Diário da Região
ARTIGO

Sou religioso. E daí?

Não há Deus no coração de quem usa a religião para atacar o próximo

por Carlos Fett
Publicado há 14 horasAtualizado há 11 horas
Diário da Região
Galeria
Diário da Região
Ouvir matéria

“É melhor ser ateu do que cristão hipócrita...”. Papa Francisco

A frase do início do artigo foi dita por um Papa. Porém, serve para quaisquer líderes religiosos ou frequentadores de igrejas e templos.
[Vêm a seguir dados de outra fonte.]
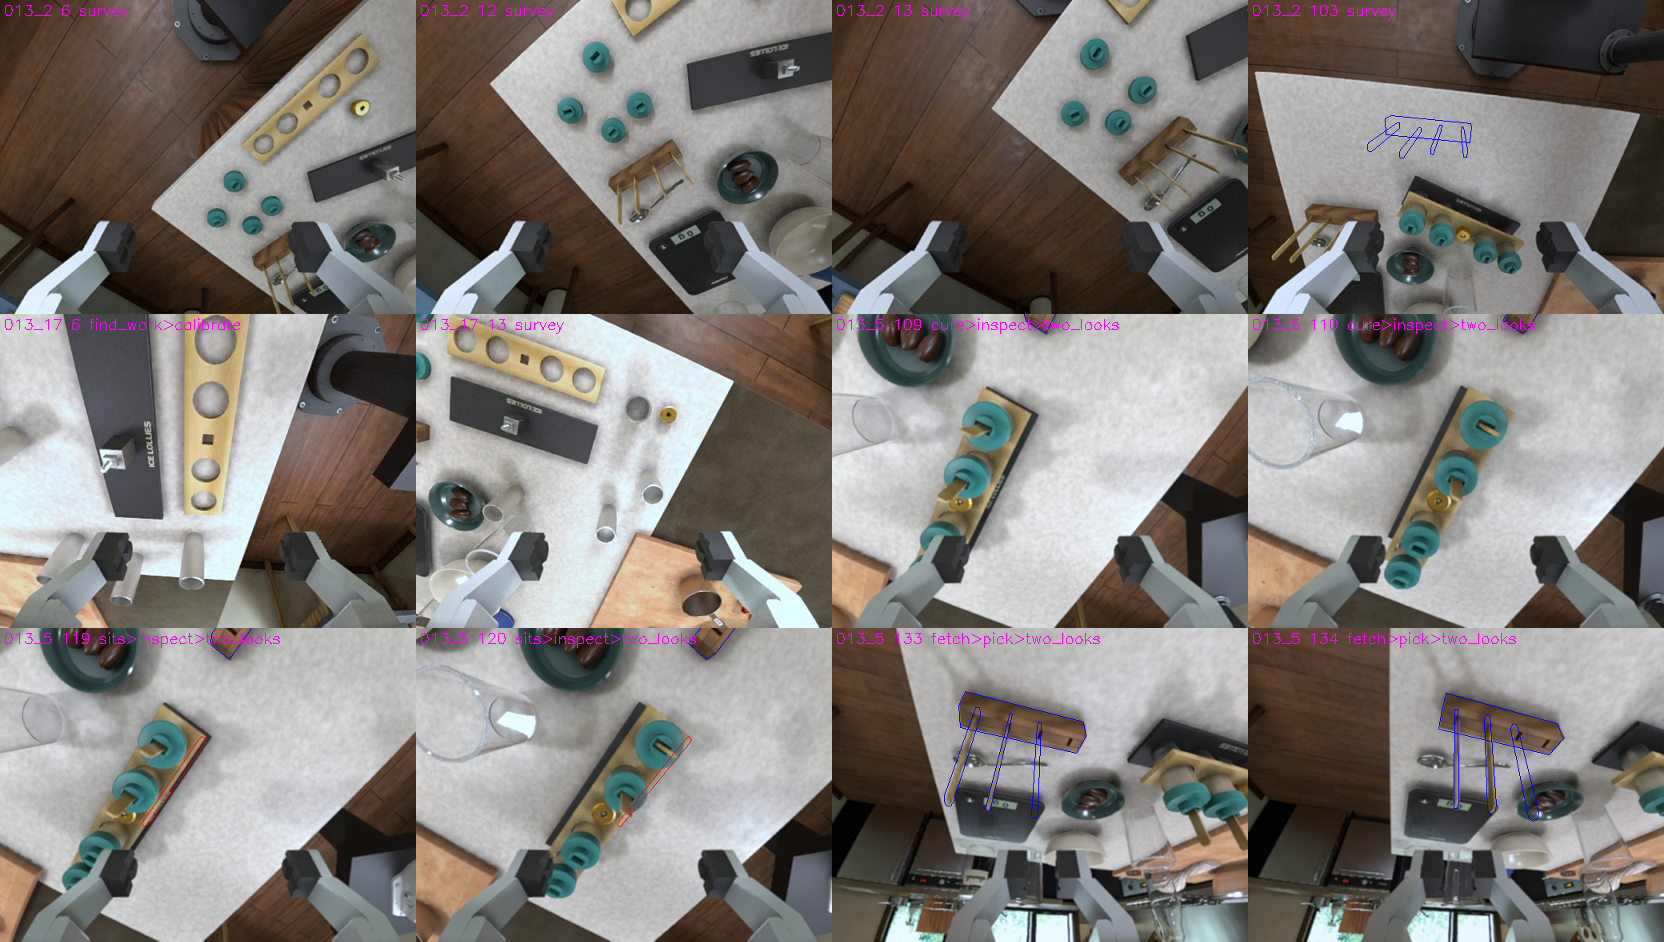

Sejam católicos, evangélicos ou espíritas.

Pois se trata de uma crítica àqueles que dizem ser religiosos, cristãos, mas exploram empregados, fazem negócios desonestos, são preconceituosos ou vivem uma vida dupla, com atitudes que contradizem o Evangelho que dizem seguir, batendo no peito com orgulho.

Por isso, segundo o comentário do Papa, um ateu que age com integridade e humanidade é preferível a um cristão que, embora vá à igreja, vive com ódio ou desrespeito. A mensagem não é um convite ao ateísmo, mas um apelo para que a fé seja vivida de forma autêntica, com amor e serviço, e não como uma máscara ou mera ostentação de rituais.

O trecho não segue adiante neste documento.